Soft — это пластичность, текучесть формы, избегающей определенности, ее живописные свойства. Norm — норма, канон – слово, отсылающее к нормативности модернизма, а с другой стороны — «поэтика нейтрального» [1], сдержанность, принцип художественной бережливости. И то, и другое с середины 00-х составляет проблематику, к которой год за годом возвращается в своей кураторской работе Евгения Кикодзе. «Мягкая норма» — уже не «новый канон», декларируемый выставкой «Предельно / Конкретно» (Музей PERMM, 2010), но поиск общего основания в условиях размытых границ формы и медиума, жанровой разнородности, географической разнесенности избранного среза. Знак хэштега, скорее всего, привнесен со-куратором Антонио Джеузой, специалистом по видео- и медиа-арту. С одной стороны, он локализует концепт в сетевом пространстве (если выставка — это выдача по тегу, то ее участники — невольные сообщники, случайно и неслучайно объединенные емкой формулой), а с другой — указывает на опосредованность образов, источник которых — это не предметы вещественного мира, а их воспроизведение на экране или печати. В смежном семантическом поле мы найдем слово normcore, которое в современной городской культуре обозначает гибкую идентичность, адаптивность, личное освобождение через бытие «ничем особенным», эмпатию и сотрудничество [2].
Виктор Алимпиев
Выставка #SoftNorm, прошедшая на территории центра дизайна Artplay c 13 по 22 октября, разделяет это движение к новой человечности, объявляя самым человечным и самым базовым из типов зрительной чувственности живописный. В отличие от предыдущего кураторского проекта Кикодзе — «Живописи расширения» (Музей Москвы, 2014, в соавторстве с Анатолием Осмоловским), — где была совершена попытка опровергнуть смерть живописи как технэ, способа делания искусства, здесь кураторское усилие направлено на добычу некого экстракта, особой чувственной подоплеки, которая проявляется в работах независимо от медиума.
Собственно живописи в сугубо медиальном смысле на выставке не так уж много — половина, если считать по фамилиям. Виктор Алимпиев, которому отведен отдельный зал, представляет несколько пар холстов, на которых рисунок, опосредованный копировальной бумагой, проступает сквозь множество лессировок чистых флуоресцентных цветов. Наложение этих цветов друг на друга создает впечатление разбеленных оттенков — розоватого, зеленоватого, голубоватого — одновременно телесных, как цвета румянца или вен, и нечеловеческих, слабо сияющих, как цвета на снимках космоса, сделанных телескопом «Хаббл». Другой, другое тело здесь присутствует так эфемерно, что может сойти за абстракцию; вспышка или тонкая живая линия очерчивает колебания воздуха там, где некогда была фигура, след прикосновения, возможно даже не случившегося, а застывшего в нескольких сантиметрах на полпути.

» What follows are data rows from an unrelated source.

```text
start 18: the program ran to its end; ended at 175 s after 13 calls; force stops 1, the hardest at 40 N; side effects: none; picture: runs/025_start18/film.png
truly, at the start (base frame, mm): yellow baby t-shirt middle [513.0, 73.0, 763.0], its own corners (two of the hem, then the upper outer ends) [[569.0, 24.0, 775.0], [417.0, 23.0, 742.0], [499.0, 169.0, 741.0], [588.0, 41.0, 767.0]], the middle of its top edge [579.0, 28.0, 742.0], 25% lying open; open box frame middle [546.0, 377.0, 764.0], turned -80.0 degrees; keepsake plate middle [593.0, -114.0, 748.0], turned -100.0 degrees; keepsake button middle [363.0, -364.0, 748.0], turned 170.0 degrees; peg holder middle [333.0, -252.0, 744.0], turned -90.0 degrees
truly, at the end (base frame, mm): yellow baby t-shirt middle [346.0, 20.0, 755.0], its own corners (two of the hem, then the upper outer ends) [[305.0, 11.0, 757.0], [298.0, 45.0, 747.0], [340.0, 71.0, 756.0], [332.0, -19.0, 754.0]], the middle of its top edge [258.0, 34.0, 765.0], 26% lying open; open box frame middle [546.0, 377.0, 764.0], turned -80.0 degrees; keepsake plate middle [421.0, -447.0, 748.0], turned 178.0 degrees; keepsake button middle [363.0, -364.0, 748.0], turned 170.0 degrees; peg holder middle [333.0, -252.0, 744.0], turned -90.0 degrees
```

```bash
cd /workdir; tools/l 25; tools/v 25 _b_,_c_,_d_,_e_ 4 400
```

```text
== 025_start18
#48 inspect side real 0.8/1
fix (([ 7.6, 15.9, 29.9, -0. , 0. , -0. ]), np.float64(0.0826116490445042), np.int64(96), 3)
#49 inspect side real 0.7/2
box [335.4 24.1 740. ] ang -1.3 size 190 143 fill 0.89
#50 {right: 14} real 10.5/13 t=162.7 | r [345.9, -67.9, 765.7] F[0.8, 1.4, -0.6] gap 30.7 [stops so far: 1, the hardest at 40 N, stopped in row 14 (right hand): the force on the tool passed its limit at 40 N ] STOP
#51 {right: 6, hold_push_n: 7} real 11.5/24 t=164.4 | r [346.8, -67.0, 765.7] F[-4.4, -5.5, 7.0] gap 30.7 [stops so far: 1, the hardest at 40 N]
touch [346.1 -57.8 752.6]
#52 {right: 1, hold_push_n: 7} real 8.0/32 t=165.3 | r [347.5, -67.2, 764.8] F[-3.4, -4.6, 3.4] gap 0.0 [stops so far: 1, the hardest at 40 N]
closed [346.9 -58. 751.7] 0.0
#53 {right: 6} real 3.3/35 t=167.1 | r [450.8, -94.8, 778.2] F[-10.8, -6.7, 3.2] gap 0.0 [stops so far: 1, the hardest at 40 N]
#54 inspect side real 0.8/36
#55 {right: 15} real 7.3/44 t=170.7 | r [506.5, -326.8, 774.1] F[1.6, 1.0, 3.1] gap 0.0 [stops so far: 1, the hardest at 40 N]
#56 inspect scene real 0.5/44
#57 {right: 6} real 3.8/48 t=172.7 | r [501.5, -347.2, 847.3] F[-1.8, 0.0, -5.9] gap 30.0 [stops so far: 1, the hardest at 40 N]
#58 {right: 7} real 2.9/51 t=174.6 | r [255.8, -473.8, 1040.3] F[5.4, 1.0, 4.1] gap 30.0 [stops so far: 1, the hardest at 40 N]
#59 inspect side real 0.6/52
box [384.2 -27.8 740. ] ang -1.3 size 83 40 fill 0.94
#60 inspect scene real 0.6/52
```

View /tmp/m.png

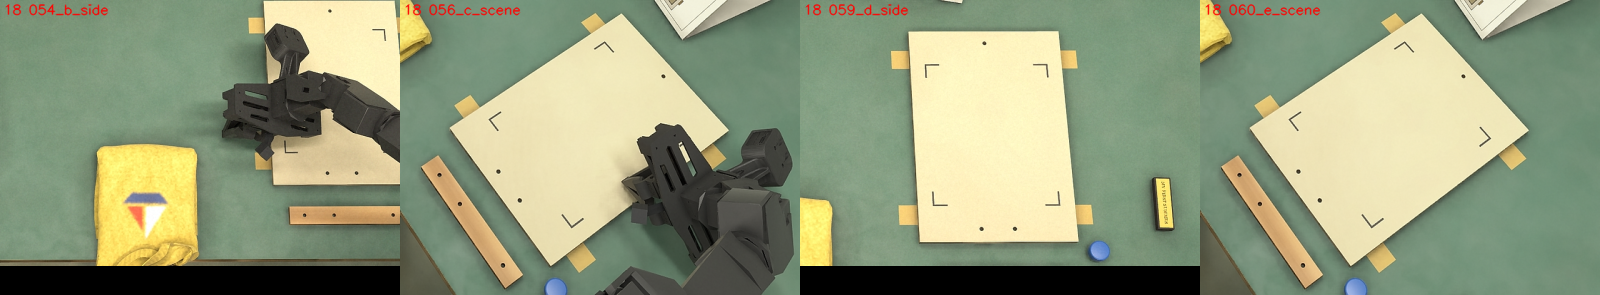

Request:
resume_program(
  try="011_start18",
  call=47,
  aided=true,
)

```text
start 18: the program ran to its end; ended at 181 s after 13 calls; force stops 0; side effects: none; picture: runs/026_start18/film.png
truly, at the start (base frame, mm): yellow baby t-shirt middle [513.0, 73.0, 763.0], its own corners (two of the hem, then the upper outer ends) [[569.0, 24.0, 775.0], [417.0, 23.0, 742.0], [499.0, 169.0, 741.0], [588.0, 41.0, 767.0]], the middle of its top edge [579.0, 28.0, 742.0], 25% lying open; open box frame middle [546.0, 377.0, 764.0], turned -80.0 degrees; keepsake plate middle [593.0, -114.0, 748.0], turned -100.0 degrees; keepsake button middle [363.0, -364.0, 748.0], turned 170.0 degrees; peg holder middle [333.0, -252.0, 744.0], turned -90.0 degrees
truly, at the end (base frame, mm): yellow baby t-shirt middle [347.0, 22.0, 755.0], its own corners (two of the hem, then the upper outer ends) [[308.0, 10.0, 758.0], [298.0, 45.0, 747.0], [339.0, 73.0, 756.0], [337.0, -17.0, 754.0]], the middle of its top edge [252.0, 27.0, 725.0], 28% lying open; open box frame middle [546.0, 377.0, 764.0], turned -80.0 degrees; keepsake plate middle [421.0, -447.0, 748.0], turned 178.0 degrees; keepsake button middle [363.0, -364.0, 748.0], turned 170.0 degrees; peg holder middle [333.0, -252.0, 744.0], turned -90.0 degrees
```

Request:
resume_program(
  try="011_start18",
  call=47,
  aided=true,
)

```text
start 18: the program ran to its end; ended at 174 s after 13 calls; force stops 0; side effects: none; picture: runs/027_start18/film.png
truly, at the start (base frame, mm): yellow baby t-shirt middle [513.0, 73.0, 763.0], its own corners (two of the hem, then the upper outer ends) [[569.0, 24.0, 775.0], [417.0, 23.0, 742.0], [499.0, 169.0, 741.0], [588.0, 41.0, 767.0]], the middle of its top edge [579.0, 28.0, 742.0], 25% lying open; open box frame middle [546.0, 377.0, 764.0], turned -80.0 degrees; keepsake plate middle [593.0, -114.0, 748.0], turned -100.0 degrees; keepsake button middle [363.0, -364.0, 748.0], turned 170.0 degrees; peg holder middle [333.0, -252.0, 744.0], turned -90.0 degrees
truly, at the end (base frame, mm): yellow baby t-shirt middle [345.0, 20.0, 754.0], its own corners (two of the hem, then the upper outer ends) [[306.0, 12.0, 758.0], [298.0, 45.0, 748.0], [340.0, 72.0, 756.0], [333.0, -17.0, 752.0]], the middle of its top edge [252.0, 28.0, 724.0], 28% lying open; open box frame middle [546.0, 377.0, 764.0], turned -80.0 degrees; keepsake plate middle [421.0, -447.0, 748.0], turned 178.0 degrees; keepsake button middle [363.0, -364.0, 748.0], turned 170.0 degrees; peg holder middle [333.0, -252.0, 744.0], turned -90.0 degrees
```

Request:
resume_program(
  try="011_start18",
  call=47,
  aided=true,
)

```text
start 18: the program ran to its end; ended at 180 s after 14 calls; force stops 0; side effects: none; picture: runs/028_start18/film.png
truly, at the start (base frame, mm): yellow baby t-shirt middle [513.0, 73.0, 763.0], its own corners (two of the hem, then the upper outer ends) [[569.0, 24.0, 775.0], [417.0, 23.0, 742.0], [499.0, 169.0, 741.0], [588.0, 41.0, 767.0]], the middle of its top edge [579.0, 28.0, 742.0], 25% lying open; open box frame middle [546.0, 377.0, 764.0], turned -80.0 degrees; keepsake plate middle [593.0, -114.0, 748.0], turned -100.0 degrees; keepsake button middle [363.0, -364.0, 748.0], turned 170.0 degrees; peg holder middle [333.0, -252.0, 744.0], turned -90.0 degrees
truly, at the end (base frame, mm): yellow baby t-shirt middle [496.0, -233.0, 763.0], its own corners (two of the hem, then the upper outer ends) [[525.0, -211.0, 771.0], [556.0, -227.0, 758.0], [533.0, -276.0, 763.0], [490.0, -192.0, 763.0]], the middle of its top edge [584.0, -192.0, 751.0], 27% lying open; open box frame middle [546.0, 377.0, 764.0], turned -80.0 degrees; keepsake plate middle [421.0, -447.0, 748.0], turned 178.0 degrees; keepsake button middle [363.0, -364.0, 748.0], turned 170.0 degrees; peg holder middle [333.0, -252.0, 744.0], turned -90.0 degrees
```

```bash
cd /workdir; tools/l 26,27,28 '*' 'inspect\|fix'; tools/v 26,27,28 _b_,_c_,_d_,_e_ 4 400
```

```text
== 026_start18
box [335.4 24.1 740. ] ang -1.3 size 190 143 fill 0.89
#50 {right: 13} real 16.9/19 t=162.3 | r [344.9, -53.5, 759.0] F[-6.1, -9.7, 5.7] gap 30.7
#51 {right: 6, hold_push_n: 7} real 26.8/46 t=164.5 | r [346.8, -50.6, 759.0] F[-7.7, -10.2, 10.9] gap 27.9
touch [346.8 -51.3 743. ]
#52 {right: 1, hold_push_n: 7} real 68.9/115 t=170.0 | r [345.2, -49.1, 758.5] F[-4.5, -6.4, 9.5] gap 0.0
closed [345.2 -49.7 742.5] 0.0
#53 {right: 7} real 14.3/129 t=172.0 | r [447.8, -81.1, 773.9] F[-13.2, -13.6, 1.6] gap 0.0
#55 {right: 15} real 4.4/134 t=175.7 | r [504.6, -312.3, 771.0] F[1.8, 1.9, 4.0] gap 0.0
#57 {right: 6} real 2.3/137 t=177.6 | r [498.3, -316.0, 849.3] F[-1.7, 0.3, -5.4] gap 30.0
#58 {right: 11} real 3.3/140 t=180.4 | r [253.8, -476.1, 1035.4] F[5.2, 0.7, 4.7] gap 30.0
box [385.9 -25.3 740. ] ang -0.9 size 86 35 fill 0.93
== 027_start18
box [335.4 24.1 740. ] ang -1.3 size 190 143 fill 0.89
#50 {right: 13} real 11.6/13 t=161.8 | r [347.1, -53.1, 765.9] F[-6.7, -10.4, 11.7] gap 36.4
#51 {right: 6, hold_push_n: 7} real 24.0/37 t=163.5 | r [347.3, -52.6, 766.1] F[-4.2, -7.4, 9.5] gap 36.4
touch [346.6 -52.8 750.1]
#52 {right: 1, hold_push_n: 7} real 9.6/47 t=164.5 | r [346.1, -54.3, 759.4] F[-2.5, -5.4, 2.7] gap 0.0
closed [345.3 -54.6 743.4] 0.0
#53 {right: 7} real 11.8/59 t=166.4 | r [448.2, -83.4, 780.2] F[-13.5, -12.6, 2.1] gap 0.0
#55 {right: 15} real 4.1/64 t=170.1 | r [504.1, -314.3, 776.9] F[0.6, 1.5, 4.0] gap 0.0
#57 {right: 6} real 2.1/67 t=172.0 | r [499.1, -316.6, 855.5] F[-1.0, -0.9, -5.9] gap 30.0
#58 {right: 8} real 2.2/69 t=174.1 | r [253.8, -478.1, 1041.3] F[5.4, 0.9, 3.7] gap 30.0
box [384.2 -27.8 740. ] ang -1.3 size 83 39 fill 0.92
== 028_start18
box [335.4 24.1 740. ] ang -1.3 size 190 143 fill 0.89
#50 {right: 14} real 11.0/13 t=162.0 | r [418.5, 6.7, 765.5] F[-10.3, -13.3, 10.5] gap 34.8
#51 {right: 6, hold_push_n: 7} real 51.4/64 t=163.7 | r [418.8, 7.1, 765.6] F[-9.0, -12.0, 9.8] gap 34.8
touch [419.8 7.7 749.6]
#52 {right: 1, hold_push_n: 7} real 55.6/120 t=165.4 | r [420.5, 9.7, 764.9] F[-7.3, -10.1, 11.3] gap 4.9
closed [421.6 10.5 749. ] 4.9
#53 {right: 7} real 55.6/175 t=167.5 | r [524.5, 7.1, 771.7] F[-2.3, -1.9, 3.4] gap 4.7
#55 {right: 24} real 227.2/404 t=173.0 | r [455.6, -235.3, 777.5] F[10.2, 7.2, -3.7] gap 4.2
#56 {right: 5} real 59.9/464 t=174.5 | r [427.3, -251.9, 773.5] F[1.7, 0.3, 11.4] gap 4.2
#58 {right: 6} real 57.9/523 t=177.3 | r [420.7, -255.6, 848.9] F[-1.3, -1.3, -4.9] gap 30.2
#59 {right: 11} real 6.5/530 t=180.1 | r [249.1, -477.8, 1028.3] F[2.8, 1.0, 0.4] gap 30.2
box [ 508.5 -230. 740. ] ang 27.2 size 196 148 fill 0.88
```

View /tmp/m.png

1–5 — Андрей Анро, 6–9 — Калина Мавродиева
Андрей Анро, молодой художник из Беларуси, пишет портреты с газетных некрологов и объявлений о пропавших без вести — мрачные отчужденные головы с бэконовскими черными провалами ртов (глаз, ноздрей) и полуоформленными-полуразвоплощенными чертами лиц [3], оплывающими потёками/отёками в духе Марлен Дюма. Калина Мавродиева из Болгарии, напротив, скорее недовоплощает своих персонажей, не оставляя им ни лиц, ни голов, ни почти даже тел. Это умолчание, свойственное скорее графике, чем живописи, мы видели у Люка Тёйманса, наряду с Дюма являющегося одним из главных героев молодого поколения живописцев.
Говоря о бумажной живописи Петра Кирюши, стоит сослаться на текст Евгении Кикодзе, где точно подмечается «экранное» понимание цвета, но аналоговый характер образа, который выдерживает многократное увеличение, будто мощной оптикой художника-микробиолога, наблюдающего за простейшими организмами на подсвеченном стеклышке.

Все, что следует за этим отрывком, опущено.